= Rozz Tox Manifesto =

1979 essay by Gary Panter

The Rozz Tox Manifesto is a 1979 essay by visual artist Gary Panter in which Panter rejects the notion of the artist as bohemian; instead, an artist is encouraged to work within capitalism to reach a larger market.

==Effects on culture==
The essay influenced Panter's friend Matt Groening, who later went on to become the creator of The Simpsons.

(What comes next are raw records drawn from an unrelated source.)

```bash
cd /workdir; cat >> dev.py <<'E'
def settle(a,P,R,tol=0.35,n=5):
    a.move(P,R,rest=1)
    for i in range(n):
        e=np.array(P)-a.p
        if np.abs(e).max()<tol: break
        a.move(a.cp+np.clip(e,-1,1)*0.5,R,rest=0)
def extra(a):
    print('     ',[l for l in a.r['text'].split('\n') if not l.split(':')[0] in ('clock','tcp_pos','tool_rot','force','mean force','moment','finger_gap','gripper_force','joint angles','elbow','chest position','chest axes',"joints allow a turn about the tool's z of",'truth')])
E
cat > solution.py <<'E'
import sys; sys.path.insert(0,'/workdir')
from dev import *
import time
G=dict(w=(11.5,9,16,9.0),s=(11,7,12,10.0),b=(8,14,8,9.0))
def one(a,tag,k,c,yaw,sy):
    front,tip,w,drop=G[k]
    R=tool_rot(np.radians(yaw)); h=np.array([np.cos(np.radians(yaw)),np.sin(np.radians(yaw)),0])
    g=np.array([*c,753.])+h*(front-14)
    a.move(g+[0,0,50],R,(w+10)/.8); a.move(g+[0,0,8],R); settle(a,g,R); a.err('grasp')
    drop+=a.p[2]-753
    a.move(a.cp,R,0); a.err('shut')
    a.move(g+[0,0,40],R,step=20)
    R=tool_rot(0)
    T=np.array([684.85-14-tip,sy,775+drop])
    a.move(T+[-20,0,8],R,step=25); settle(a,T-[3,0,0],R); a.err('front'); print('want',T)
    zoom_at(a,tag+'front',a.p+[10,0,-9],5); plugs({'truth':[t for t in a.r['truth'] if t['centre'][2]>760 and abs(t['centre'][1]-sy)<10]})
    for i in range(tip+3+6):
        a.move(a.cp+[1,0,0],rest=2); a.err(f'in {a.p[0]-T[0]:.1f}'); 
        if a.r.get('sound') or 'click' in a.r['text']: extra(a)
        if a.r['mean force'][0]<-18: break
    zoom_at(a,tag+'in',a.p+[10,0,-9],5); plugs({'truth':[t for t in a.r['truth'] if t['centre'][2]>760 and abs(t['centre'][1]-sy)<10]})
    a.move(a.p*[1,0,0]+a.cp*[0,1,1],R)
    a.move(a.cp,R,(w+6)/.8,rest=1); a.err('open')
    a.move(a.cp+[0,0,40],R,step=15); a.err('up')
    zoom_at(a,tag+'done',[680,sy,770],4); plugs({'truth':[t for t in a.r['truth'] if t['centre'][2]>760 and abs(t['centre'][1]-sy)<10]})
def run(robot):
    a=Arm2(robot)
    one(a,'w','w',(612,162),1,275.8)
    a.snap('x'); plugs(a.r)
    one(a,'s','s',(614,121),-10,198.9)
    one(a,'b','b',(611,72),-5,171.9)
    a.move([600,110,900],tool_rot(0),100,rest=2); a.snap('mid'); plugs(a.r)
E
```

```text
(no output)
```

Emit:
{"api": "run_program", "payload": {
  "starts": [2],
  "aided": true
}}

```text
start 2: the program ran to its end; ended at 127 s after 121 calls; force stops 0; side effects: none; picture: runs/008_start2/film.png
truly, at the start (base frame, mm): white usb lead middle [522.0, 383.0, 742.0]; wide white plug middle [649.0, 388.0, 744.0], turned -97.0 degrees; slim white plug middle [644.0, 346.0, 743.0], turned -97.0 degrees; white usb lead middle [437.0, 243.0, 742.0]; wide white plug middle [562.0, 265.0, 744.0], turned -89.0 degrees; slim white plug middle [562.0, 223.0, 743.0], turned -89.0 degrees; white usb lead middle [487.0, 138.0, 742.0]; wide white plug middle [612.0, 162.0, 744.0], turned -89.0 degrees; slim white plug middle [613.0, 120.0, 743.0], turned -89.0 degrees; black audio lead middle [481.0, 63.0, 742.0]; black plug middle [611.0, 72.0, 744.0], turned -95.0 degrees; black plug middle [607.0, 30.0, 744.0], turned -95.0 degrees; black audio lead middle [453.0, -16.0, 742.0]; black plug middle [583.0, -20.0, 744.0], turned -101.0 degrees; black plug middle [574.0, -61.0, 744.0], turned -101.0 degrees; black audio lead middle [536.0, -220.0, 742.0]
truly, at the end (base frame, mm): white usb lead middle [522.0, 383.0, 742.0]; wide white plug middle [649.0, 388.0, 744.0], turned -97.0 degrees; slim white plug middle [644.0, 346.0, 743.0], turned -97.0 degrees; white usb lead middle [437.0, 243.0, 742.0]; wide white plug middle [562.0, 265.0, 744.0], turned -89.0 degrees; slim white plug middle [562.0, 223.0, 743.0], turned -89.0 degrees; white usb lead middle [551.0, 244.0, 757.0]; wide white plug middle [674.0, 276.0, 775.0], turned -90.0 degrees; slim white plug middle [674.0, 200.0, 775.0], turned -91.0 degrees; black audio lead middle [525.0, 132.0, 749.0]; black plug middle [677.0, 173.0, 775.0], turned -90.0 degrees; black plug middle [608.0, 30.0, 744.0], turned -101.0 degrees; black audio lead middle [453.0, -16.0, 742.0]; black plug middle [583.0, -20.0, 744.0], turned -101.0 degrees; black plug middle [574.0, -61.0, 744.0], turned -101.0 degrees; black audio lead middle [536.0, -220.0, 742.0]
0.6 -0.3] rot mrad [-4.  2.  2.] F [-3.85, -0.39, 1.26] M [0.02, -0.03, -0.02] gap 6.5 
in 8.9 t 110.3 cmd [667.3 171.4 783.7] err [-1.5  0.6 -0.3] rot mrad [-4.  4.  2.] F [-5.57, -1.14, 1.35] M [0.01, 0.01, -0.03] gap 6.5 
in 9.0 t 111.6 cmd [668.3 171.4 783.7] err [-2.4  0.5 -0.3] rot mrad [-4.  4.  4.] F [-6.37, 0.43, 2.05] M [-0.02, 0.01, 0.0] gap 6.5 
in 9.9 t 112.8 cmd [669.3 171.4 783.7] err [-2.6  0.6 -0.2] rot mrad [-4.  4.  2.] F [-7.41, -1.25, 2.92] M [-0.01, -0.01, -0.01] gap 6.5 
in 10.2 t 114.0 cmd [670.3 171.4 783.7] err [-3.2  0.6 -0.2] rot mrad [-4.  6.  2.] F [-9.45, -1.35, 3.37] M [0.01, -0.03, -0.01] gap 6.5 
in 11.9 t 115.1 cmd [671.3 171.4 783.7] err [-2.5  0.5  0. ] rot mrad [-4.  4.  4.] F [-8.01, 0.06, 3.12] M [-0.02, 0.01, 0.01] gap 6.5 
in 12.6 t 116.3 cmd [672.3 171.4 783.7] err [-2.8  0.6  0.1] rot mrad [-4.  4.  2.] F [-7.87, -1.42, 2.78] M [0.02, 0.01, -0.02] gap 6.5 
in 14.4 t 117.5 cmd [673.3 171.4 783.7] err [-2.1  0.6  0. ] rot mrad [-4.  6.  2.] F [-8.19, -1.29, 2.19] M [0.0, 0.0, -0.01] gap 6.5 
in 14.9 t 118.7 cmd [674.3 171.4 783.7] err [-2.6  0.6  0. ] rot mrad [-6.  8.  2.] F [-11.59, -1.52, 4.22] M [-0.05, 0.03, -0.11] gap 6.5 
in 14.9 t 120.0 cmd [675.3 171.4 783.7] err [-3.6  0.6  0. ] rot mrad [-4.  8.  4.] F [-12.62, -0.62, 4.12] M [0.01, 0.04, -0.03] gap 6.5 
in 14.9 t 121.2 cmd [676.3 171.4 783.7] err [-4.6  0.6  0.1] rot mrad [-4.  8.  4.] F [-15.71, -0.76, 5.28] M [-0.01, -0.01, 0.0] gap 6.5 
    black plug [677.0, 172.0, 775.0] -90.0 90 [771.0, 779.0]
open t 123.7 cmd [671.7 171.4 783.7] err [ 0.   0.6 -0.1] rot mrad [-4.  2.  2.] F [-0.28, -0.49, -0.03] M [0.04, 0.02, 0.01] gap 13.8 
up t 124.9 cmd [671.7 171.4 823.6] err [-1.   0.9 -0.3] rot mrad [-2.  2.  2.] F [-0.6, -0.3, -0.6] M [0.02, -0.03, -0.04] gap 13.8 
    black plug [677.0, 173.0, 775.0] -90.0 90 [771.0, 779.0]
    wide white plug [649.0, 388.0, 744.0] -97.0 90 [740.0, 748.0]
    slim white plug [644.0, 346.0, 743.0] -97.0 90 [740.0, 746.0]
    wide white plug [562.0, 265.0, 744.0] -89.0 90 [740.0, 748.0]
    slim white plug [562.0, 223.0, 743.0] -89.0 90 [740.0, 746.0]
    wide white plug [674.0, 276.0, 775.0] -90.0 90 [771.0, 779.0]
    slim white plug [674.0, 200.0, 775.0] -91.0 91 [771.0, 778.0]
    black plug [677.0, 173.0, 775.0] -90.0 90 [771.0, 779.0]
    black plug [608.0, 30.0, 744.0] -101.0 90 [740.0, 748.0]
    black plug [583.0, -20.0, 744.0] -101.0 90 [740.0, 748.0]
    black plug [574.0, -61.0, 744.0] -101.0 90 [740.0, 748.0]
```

In Matt Howarth's comic Stalking Ralph, the musical group The Residents are portrayed as being created by a "Rozz Tox Virus", whose ultimate goal is to constantly mutate to avoid becoming part of mainstream culture. While the text of the manifesto does not appear in the comic, an alien creature declares, "The underground becomes the establishment", and that the reason The Residents change their band identity so often is to remain underground and to avoid becoming establishment. Howarth's interpretation of Rozz Tox is different from Groening's. While Groening has worked within a capitalist system to create and to perpetuate successful merchandising, Howarth's characters are specifically avoiding "selling out" and avoiding popular acceptance.

The manifesto is the namesake of outsider art gallery, venue, and café Rozz-Tox in Rock Island, Illinois. The café is a favorite stop among touring musicians and is known for events that are unique to the Quad Cities area, with special programming dedicated to hosting international experimental artists.